Alors, évidemment, la réponse de Jésus peut prendre aussi un tout autre sens. Chez Marc, on peut presque l'entendre comme une déclaration de guerre (famille, je vous hais), ou au moins une fin de non-recevoir. Jésus n'a plus de famille de sang, alors que c'est la base de sa culture. C'est d'ailleurs pour cette raison qu'ils sont venus, justement parce qu'ils se sentent responsables de lui, c'est de la solidarité qu'ils expriment en voulant le ramener avec eux pour l'empêcher de faire encore plus de bêtises qu'il n'en a déjà faites. Ceci ne nous permet donc pas de minimiser d'aucune façon le différend qu'il y a eu entre Jésus et sa famille biologique. Famille qu'on retrouvera pourtant gérant la première 'Église', à Jérusalem, dans ce qui semble donc bien avoir été une dynastie fondée sur le droit du sang ! Pierre ne supportera pas d'être ainsi évincé de fait, ira tenter sa chance du côté des communautés pauliniennes, où il ne réussira pas plus à s'imposer, et nous ne savons pas ce qu'il deviendra par la suite. On croit rêver quand on nous parle encore de succession apostolique... Mais revenons à nos moutons. Chez Matthieu, donc, la réponse de Jésus ne sonne pas du tout comme chez Marc. C'est en s'appuyant sur Matthieu qu'il est possible de tenir le raisonnement habituellement tenu pour minimiser la portée de cette réponse. Ici, effectivement, la famille biologique de Jésus peut très bien faire partie de "ceux qui font la volonté de son père du ciel", puisqu'on ignore tout des raisons de leur présence.

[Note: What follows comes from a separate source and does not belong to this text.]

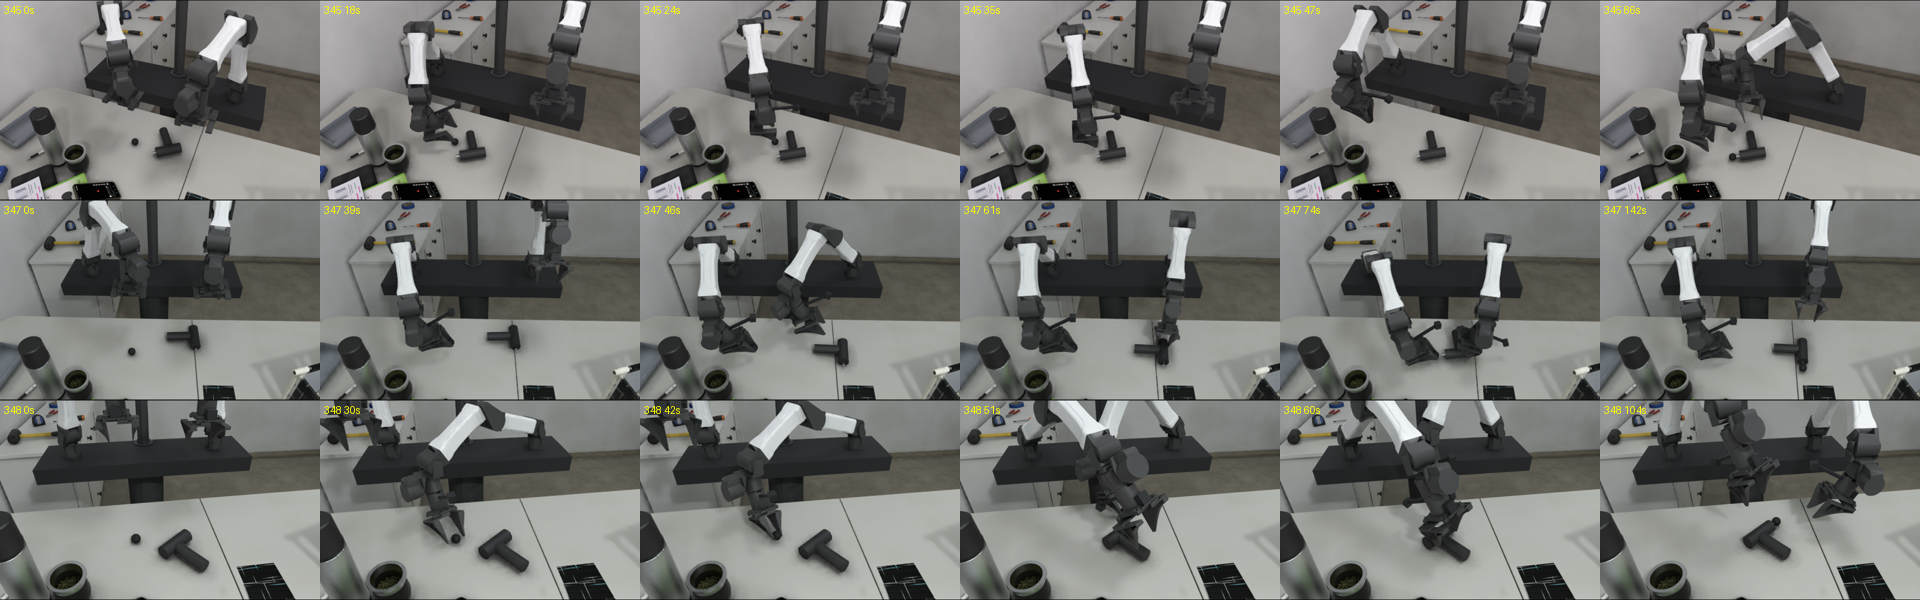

Reste quand même ce critère-là, précis, sur la famille spirituelle de Jésus : faire la volonté du Père. Ce que certains ne manqueront pas d'interpréter comme signifiant reconnaître Jésus comme le Fils de Dieu, ou le Messie, ou je ne sais quoi encore. Bien sûr que Jésus désigne ici ses disciples, donc des gens qui le suivent. Mais lui-même, à quoi voulait-il les amener ? souhaitait-il qu'ils restent ainsi à vie dépendants de lui, ou au contraire n'était-ce pas juste le temps qu'ils apprennent par eux-mêmes qui est le Père et prennent ensuite leur essor ? Nous avons du mal à raisonner en ces termes, tant le seul deal qui nous a été proposé pendant des siècles consistait en, soit Jésus Dieu, soit aucun intérêt. Or, cette soit-disante alternative dont on ne pourrait sortir se révèle fausse de plusieurs points de vue. En premier, que si on examine correctement les évangiles, on s'aperçoit bien que le seul objectif de Jésus était d'orienter vers le Père, et non vers lui. Jésus s'efface toujours devant son Père. Même chez Jean, comme nous l'avons vu quand nous le parcourrions entre Pâque et Pentecôte, où le discours à trois étages disciples/Jésus/Père, finit par s'effacer pour un rapport direct entre les disciples et le Père avec l'annonce de la venue de l'Esprit. Et quand nous acceptons d'entrer dans cette perspective, alors Jésus prend une épaisseur, une densité, il prend vraiment chair pour nous. À ce moment seulement nous pouvons dire qu'il est notre frère en humanité. Il quitte le piédestal qu'on lui a érigé, mais il devient vrai.